Le tribunal doit maintenant choisir dans les semaines qui viennent entre l’offre du groupe français LDC (allié avec le groupe saoudien Al-Munajem, premier client de Doux, et la coopérative Terrena, propriétaire du volailler breton) et l’offre concurrente de l’ukrainien MHP.

Reconquérir le marché intérieur

Le groupe LDC a présenté mardi à Châteaulin devant les syndicats de Doux son projet de reconquête du marché intérieur à travers la reprise d’une partie du volailler finistérien. « Notre stratégie, c’est vraiment la reconquête des produits pour le marché français. »

« À partir du moment où on nous a dit – une solution pour le marché français est peut-être possible –, là, effectivement, on a pu construire une offre en une dizaine de jours », a expliqué Denis Lambert, le PDG de LDC, à l’issue d’un comité central d’entreprise (CCE) au siège du groupe Doux, à Châteaulin.

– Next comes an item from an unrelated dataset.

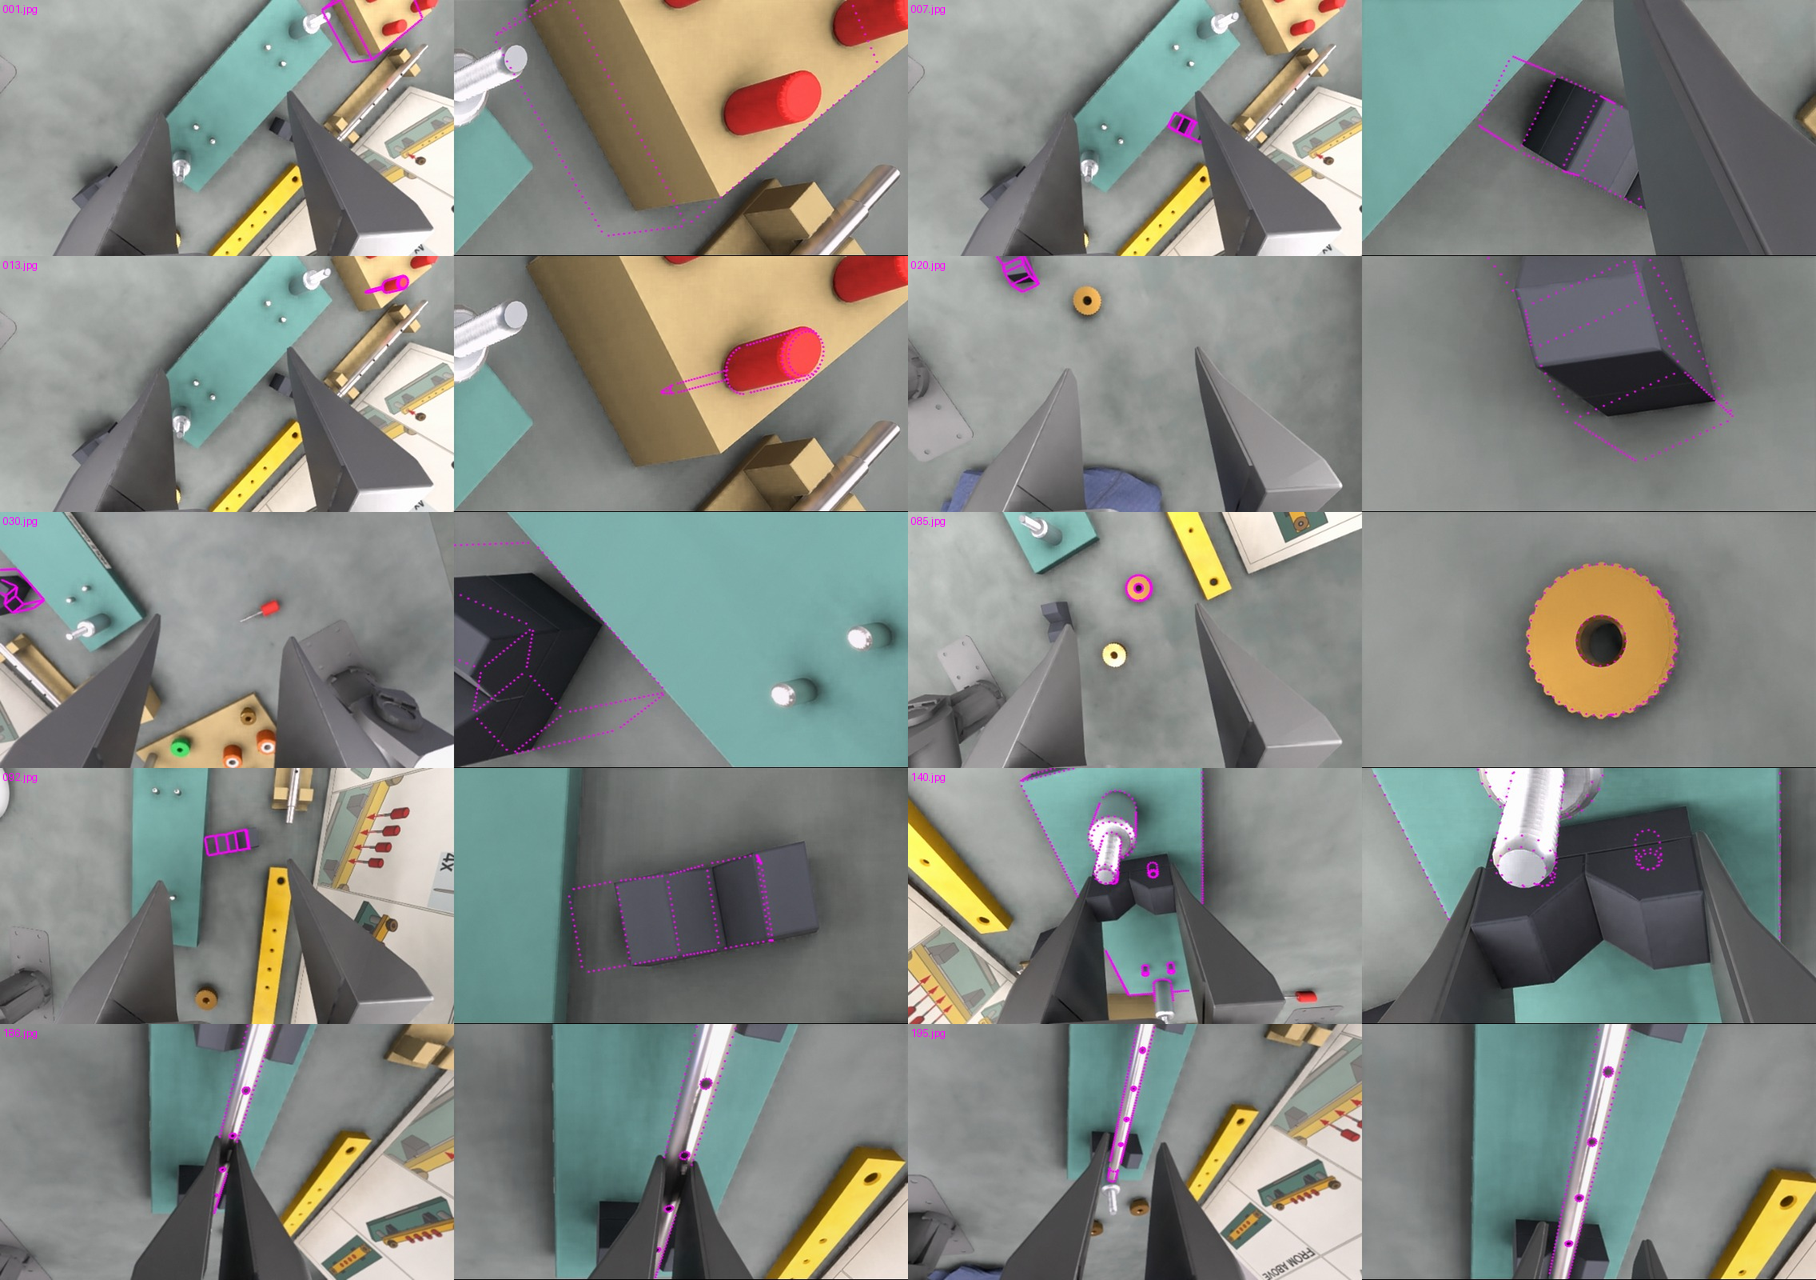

Former les salariés à la découpe

« Notre proposition, c’est justement, avec les salariés qui feront le choix de venir chez LDC, de passer du temps à les former, à leur apprendre ce nouveau métier qui est un métier de la découpe plutôt que de la pièce entière, du poulet entier, qui est aujourd’hui le métier du groupe Doux historique », a précisé M. Lambert.

« Les inquiétudes aujourd’hui, c’est de rentrer dans les offres, vraiment une analyse approfondie des offres pour voir l’impact que ça va avoir sur le volet social et les conditions, parce qu’il y a quand même des salariés qui vont se voir mutés », a considéré de son côté, Nadine Hourmant, déléguée syndicale FO.

Répartir les emplois entre LDC et Terrena

Vendredi, lors d’une rencontre avec les journalistes à Loué (Sarthe), le PDG de LDC avait estimé que les salariés de Chantonnay pourraient être répartis, après la fermeture de leur usine, vers les sites voisins appartenant à Terrena ou à LDC. « LDC a trois sites à moins de 20 km (de Chantonnay) et on pourra y accueillir, s’ils le souhaitent, les (anciens) salariés de Doux », avait assuré M. Lambert, rappelant que Terrena disposait également d’un site dans le secteur.

Le groupe LDC se propose de reprendre chez Doux le site de produits élaborés de Quimper et l’ensemble de ses 168 salariés, ainsi que le site industriel de Châteaulin et 111 de ses salariés, avec la construction d’un nouvel outil d’abattage et de découpe consacré au marché de la PAI (produits alimentaires industriels) qui entrera en service dans deux ans.

L’offre de MHP, qui se présente comme le numéro un de la volaille en Ukraine, prévoit pour sa part la reprise immédiate d’environ 285 personnes auxquelles s’ajouteraient environ 430 postes au démarrage d’une nouvelle unité de production d’ici à deux ans.